Ich hatte grosses Glück. Erstens mit meiner
natürlichen psychischen Widerstandsfähigkeit, die mich dies einigermassen
unbeschadet überstehen liess. Zweitens habe ich in diesem Kloster einen Mitbruder
gefunden, der heute mein Mann ist.
Dieser
überaus sympathische Mann aus dem Film?
Genau der. Wenige Monate, nachdem ich
vergewaltigt worden war, war er für mich da und ich merkte: Da ist ein Freund,
das ist jemand, der sich für mich interessiert, da ist ein Mitstreiter. Er war
sofort an meiner Seite, obwohl wir in getrennten Häusern lebten, sagte: Du,
wenn der das nochmals macht, helfe ich dir! Ich wusste ziemlich schnell: Das
ist Liebe. Und diese Liebe hat mich wieder zum Leben zurückgebracht.
Da
waren Sie allerdings noch nicht draussen.

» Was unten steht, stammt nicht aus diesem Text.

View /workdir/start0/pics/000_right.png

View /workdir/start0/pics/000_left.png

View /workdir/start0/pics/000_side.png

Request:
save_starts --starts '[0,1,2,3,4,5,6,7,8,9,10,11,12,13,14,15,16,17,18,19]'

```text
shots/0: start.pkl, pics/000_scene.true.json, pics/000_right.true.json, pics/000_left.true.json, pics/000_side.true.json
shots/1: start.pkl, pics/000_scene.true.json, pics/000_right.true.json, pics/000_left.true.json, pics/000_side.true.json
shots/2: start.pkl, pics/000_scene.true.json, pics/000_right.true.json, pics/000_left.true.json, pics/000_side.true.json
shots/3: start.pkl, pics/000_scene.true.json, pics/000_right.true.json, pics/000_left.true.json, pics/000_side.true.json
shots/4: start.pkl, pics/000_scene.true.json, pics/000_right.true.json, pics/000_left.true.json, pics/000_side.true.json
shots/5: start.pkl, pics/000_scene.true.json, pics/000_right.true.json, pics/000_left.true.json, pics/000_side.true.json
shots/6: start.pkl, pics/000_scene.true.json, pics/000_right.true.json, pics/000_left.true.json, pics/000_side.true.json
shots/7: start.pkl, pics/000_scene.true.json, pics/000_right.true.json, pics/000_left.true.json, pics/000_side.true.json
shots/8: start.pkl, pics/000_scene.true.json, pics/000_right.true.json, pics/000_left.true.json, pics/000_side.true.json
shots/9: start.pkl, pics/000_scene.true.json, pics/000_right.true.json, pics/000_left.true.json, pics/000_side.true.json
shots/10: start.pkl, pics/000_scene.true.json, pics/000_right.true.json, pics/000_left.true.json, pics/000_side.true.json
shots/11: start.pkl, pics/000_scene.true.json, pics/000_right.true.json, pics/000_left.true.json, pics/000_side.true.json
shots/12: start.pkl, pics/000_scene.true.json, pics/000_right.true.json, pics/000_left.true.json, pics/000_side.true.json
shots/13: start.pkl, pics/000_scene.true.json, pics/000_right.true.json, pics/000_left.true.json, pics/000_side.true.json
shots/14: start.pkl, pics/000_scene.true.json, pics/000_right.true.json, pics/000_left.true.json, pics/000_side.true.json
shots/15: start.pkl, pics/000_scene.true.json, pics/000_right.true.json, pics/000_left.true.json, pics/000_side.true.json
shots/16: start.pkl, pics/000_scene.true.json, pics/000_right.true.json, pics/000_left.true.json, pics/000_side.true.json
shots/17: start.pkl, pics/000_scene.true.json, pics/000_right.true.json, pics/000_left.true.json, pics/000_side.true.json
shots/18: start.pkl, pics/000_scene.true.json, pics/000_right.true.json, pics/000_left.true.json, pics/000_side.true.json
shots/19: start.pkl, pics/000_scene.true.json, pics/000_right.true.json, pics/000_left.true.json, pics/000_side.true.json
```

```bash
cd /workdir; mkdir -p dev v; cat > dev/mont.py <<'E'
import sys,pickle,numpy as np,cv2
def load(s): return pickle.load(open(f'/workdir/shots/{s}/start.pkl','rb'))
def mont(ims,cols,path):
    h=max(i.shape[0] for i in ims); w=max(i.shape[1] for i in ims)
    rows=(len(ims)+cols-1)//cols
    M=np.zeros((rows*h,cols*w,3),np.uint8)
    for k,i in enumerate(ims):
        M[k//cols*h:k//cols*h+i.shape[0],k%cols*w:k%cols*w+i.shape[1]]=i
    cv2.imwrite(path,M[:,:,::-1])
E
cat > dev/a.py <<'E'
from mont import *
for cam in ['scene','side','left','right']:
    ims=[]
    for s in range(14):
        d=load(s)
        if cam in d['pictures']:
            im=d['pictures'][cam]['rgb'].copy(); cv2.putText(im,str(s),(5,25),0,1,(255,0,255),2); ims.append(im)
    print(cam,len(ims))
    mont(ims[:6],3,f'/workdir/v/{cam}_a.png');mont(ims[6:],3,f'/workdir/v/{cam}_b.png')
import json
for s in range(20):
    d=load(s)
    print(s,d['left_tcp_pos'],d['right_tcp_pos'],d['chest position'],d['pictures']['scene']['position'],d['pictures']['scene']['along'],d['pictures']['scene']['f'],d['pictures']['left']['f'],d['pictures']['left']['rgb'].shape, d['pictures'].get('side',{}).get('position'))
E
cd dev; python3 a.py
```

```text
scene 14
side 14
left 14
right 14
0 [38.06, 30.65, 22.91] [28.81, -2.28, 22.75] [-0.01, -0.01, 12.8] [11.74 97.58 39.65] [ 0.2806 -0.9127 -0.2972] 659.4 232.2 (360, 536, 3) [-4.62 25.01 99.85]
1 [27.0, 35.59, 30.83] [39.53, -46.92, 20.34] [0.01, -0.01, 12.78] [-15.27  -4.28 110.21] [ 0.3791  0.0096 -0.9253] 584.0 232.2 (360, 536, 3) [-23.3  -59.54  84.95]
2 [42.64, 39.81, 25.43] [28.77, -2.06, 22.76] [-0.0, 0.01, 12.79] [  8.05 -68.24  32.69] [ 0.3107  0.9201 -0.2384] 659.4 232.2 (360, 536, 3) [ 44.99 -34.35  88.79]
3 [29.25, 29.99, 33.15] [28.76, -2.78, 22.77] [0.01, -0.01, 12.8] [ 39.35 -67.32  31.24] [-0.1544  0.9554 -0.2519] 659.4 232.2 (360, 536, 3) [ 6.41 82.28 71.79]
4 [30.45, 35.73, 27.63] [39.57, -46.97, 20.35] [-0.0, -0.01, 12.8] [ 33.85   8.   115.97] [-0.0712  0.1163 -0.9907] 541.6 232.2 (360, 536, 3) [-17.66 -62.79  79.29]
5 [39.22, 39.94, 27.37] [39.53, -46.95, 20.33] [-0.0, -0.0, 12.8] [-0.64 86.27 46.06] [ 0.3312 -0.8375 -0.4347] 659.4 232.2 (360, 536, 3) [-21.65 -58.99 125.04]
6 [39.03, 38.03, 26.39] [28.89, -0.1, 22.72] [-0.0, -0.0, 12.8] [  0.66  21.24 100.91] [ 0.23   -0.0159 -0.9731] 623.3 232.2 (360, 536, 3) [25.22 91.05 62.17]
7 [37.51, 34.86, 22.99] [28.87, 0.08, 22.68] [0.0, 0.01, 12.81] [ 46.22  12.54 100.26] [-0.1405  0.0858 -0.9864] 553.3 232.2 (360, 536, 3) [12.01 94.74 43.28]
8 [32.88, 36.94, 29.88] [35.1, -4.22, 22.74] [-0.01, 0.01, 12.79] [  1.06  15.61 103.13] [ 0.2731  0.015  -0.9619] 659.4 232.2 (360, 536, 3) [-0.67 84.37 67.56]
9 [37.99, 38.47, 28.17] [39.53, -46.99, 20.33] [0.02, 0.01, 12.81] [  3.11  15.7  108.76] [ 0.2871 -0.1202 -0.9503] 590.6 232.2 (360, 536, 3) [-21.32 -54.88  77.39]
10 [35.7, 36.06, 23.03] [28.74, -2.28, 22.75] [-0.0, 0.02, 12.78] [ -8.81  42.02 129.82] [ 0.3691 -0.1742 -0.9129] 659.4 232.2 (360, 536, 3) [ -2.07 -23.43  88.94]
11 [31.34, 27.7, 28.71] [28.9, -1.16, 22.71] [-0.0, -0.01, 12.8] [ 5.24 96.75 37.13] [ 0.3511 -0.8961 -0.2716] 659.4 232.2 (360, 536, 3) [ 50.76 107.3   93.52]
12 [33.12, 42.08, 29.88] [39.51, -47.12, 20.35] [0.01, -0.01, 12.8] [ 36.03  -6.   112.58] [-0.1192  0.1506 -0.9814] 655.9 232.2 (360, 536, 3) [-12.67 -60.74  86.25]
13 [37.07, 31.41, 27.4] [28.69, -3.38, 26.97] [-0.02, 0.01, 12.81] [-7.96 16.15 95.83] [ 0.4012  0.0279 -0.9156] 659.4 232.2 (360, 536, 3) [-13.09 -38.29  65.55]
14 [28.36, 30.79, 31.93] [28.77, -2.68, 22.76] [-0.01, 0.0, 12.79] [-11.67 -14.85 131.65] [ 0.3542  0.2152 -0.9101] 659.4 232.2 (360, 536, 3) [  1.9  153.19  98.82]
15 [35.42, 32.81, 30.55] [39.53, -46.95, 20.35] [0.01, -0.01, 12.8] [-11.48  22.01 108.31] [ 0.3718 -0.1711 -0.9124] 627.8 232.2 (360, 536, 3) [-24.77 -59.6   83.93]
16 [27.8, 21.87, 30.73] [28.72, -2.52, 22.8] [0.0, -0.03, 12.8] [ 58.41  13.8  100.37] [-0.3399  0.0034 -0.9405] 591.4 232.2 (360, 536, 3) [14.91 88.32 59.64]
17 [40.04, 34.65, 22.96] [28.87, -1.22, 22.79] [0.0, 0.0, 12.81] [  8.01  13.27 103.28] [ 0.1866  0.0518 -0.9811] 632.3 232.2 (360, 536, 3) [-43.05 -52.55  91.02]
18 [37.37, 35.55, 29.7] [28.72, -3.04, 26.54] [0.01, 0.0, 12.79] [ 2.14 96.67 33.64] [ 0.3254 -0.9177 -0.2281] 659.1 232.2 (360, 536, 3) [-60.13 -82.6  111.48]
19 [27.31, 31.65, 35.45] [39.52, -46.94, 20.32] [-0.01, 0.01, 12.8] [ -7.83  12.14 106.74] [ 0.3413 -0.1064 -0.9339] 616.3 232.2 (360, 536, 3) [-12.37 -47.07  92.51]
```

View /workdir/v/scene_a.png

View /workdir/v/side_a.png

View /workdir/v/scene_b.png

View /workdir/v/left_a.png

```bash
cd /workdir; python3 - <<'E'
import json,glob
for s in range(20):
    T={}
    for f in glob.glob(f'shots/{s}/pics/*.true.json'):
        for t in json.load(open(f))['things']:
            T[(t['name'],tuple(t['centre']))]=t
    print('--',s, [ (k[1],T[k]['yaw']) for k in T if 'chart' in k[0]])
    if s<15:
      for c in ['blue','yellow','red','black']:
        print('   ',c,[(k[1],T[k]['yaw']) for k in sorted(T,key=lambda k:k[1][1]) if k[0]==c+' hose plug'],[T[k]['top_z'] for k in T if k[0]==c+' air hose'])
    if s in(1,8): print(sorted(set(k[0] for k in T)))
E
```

Das Kloster hat mich, was es normalerweise
nicht macht, studieren geschickt. Ich erhielt ein Stipendium. Als ich wusste,
dass ich jeden Monat 700 Euro auf mein Konto erhalte, realisierte ich: Jetzt kann
ich gehen. Ich hatte ja sonst nichts.
Wie hat
Ihre Familie auf den Ausstieg reagiert? Waren sie froh, dass Sie entkommen
sind?
Die waren total erschüttert, die haben
gedacht, ich bin da glücklich. Vorgestern hab ich übrigens einen Brief aus Rom
bekommen. Ich hab ja öfter Briefe hingeschickt, jetzt hab ich eine Antwort
bekommen. Ich hab nichts anderes erwartet, bin aber trotzdem schockiert.
Bitte?!
Ich hab gewusst, dass sowas kommt, aber ich
bin trotzdem fassungslos.
Das ist
ein Standardbrief, oder?
Ja, das ist ein Standardbrief. Aber ich hab
denen ja nicht geschrieben «mein Kind ist krank» oder so, ich hab genau
geschrieben, was passiert ist, hab Studien zitiert.
Wie
haben Sie nach dem Verlassen des Klosters eigentlich zu Ihrer Stimme in der
Öffentlichkeit gefunden?
Lange nach meinem Austritt hab ich noch
geglaubt: Ich bin die einzige, der sowas passierte. Dann bin ich auf eine
amerikanische Studie aus den 90er-Jahren gestossen, in der stand, dass dreissig
Prozent aller Ordensfrauen missbraucht werden. Ich habe unzählige Frauen
getroffen, die im Kloster spirituell und sexuell missbraucht wurden, die jetzt
in Trümmern liegen und denen keiner zuhört. Für sie machte ich den Film und
schreibe ich Bücher. Das ganze System beruht ja darauf, dass die Opfer
nicht reden. Ich will für sie kämpfen.
Betrachten
Sie sich als Feministin?
Wenn man Feminismus so definiert, dass es
darum geht, die Herrschaft von Menschen über andere Menschen abzuschaffen und
jeden Menschen als das zu sehen, was er ist, dann bin ich ganz klar Feministin.
Und was
machen wir jetzt mit der Religion?
Ich möchte immer dafür eintreten, unser
religiöses Erbe und die Quellen, die Geschichten, die Texte, die Bilder bis hin
zu der Musik, den Gebäuden und den Ritualen, die wir von da haben,
wertzuschätzen und selbstbestimmt damit umzugehen. Sich herauszunehmen, was gut
ist. Was uns hilft und tröstet.
Was
haben Sie sich denn herausgesucht?
Für mich ist eins der mächtigsten Bilder in
der Bibel, von denen ich mir wünschen würde, dass das stimmt und dass das wahr
ist, das Jüngste Gericht. Die Vorstellung, es gibt einen Moment, wo auch die
allergrössten Schurken der Weltgeschichte sich nicht mehr verstecken und
rausreden können. Wo jemand vor ihnen steht, der deutlich mächtiger ist und sie
konfrontiert und verurteilt. Und wo die andern, die ihr Leben lang nur gelitten
und nur Scheisse erlebt haben, getröstet werden. Wo sie noch einmal aufgehoben
sind und es schön haben.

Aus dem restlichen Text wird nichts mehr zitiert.